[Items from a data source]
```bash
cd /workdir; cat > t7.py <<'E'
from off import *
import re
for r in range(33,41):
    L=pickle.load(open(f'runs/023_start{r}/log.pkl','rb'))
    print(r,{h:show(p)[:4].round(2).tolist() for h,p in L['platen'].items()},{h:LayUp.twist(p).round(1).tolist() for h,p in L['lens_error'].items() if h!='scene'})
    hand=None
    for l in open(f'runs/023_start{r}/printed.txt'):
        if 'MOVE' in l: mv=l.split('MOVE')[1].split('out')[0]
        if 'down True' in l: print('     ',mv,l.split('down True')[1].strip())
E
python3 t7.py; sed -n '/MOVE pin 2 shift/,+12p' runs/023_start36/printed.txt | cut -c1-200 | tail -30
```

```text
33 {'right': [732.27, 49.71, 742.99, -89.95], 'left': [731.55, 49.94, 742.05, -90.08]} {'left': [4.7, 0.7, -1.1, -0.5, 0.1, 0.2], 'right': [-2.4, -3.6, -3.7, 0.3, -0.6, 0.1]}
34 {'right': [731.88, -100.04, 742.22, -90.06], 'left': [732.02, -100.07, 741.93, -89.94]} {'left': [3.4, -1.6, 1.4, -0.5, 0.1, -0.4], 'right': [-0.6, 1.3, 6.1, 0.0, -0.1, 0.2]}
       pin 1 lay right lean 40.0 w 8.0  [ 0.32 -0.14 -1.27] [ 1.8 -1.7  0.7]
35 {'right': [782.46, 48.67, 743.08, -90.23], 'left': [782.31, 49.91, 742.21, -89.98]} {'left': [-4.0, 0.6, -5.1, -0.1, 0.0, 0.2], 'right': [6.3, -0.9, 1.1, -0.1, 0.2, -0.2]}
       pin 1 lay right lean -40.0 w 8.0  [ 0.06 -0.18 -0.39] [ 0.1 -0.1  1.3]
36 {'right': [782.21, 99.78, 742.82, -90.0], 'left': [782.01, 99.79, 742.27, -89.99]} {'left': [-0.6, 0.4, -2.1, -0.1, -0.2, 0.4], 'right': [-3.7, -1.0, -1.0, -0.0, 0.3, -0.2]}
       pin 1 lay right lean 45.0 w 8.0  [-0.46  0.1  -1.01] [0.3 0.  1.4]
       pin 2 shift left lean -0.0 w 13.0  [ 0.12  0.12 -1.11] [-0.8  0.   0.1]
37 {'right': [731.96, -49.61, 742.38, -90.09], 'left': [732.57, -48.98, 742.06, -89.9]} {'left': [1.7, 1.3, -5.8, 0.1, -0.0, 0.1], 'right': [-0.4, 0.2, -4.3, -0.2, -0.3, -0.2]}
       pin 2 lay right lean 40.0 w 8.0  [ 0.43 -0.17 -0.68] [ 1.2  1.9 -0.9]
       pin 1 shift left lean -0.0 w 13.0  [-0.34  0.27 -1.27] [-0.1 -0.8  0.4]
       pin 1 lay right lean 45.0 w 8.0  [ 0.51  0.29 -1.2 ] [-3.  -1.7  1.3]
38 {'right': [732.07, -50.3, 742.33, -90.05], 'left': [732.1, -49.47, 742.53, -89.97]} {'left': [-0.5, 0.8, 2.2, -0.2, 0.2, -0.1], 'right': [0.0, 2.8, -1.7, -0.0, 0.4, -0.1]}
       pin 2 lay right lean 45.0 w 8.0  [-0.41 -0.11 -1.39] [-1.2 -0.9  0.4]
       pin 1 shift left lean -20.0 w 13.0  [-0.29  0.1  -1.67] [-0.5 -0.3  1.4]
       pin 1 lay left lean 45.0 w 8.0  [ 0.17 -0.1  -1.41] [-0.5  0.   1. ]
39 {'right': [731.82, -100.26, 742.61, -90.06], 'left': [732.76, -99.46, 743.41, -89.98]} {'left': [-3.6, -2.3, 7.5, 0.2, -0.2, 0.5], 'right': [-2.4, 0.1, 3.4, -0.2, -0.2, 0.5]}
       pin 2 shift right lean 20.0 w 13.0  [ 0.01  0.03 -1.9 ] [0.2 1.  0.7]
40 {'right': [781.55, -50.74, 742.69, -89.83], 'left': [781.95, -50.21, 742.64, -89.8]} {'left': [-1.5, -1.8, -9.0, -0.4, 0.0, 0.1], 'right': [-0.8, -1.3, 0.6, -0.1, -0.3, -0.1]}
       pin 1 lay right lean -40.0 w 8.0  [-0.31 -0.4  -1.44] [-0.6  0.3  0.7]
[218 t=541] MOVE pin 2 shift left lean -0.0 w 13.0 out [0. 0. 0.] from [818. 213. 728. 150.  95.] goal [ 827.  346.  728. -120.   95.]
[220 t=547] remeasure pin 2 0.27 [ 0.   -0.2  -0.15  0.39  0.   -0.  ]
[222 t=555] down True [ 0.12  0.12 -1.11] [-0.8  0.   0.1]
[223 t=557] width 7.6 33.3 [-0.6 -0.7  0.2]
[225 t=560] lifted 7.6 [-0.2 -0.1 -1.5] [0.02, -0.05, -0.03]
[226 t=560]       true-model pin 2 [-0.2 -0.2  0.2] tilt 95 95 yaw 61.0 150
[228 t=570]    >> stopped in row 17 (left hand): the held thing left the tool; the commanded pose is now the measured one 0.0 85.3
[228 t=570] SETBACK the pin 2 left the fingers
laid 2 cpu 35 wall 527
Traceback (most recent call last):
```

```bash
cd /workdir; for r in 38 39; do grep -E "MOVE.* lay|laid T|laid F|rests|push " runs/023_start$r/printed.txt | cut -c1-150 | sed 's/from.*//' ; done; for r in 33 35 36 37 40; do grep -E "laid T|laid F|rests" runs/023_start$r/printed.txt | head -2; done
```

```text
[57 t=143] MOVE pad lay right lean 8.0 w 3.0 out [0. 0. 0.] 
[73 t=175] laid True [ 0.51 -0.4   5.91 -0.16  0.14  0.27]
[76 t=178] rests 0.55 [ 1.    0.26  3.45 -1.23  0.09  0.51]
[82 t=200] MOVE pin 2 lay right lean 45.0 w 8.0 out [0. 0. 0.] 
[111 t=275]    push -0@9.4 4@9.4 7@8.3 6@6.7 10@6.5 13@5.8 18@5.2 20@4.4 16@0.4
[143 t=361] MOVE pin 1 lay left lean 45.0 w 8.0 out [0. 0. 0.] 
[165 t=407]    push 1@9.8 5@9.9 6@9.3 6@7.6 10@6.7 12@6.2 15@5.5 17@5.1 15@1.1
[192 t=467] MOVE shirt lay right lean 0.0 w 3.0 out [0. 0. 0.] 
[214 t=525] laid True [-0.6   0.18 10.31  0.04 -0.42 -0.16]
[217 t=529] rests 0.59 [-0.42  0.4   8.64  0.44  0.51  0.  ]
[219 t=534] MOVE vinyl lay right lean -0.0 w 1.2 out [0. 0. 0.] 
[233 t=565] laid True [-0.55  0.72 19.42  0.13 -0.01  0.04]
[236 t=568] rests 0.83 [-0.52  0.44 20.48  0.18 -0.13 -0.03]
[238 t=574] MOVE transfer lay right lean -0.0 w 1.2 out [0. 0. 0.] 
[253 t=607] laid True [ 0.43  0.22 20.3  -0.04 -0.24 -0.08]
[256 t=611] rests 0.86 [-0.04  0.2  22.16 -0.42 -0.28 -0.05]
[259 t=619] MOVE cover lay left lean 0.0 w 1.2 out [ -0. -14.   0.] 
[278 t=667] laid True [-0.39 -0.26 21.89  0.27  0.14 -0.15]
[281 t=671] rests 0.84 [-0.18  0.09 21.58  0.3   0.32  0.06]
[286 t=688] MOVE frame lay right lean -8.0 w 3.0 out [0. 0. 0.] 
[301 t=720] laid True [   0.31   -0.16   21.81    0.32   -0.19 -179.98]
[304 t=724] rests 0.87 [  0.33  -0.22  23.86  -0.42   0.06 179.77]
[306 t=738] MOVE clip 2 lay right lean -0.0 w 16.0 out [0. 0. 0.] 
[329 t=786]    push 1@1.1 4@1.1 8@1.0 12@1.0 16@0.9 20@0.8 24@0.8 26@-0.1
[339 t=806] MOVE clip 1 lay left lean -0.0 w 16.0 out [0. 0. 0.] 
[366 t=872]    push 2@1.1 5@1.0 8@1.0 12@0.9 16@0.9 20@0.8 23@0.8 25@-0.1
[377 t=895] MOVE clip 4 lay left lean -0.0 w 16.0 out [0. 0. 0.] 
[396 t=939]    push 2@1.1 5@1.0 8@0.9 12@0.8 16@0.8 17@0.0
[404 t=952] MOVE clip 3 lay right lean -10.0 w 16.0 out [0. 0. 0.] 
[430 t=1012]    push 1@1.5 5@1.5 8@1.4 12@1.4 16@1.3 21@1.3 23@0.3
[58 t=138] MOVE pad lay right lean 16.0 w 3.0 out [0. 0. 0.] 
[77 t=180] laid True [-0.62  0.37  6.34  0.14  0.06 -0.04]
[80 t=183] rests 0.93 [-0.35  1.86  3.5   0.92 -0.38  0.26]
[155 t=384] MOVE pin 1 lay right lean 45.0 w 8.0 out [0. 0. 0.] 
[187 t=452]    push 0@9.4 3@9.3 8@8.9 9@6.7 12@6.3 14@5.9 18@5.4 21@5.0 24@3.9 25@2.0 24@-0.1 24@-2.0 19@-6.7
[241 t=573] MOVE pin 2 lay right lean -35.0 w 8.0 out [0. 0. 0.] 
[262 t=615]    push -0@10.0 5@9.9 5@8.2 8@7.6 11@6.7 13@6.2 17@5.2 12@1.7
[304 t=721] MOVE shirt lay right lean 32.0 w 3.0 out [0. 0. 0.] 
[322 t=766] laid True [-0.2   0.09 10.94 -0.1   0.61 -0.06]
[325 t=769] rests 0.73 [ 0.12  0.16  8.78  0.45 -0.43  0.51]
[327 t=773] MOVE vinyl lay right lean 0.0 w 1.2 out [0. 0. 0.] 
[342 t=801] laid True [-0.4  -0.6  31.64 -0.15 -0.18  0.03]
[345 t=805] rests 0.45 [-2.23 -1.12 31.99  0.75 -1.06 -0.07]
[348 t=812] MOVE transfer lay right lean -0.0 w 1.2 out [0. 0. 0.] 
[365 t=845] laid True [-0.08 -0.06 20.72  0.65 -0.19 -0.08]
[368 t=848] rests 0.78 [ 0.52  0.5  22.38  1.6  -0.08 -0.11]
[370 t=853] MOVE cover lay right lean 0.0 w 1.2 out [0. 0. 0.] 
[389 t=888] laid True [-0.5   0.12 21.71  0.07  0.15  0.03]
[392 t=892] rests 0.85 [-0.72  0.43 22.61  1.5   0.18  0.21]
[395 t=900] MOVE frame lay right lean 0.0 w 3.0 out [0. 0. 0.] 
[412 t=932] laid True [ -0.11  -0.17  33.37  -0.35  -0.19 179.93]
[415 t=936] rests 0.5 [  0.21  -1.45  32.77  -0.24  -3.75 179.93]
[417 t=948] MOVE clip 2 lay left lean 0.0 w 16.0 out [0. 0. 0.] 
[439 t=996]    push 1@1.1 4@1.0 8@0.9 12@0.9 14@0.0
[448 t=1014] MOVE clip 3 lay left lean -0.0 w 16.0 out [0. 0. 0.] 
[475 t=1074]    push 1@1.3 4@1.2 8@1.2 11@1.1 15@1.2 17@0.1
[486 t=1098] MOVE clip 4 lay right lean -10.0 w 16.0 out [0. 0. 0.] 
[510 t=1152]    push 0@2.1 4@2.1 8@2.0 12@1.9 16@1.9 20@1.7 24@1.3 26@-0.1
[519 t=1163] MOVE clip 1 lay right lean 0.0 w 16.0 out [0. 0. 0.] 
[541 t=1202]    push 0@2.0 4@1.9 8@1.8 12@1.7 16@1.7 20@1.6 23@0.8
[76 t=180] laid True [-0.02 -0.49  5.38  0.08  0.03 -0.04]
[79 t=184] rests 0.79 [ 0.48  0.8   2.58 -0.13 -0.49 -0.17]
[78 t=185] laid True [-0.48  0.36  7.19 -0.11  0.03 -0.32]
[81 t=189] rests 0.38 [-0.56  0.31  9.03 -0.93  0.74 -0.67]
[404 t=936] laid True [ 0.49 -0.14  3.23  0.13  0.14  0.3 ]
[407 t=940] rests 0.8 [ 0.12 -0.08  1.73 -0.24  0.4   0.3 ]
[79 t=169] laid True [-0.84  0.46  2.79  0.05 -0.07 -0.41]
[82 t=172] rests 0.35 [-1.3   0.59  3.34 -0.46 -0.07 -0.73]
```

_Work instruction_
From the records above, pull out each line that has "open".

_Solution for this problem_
    L=pickle.load(open(f'runs/023_start{r}/log.pkl','rb'))
    for l in open(f'runs/023_start{r}/printed.txt'):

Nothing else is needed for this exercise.